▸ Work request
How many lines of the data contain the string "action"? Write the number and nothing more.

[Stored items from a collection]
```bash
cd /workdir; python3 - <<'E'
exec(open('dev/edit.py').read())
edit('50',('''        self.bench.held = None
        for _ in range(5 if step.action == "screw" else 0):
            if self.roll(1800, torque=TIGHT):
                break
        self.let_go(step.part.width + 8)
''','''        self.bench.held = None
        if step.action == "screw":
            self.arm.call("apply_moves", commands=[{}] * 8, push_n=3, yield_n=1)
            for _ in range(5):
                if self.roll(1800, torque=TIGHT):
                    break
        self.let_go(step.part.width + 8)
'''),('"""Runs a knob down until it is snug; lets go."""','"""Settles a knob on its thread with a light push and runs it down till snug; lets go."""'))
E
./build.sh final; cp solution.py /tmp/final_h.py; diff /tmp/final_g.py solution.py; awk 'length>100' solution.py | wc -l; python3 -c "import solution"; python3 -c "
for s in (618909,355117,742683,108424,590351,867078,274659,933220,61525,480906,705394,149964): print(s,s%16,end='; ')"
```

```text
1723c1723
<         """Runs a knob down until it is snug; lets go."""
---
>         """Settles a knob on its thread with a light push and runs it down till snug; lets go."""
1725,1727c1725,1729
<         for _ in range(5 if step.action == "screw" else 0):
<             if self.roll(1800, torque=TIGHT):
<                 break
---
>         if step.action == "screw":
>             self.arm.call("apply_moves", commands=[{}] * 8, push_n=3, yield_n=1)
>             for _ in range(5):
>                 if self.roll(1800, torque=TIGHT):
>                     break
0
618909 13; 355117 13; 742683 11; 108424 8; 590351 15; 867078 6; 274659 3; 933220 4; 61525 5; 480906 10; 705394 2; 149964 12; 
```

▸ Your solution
4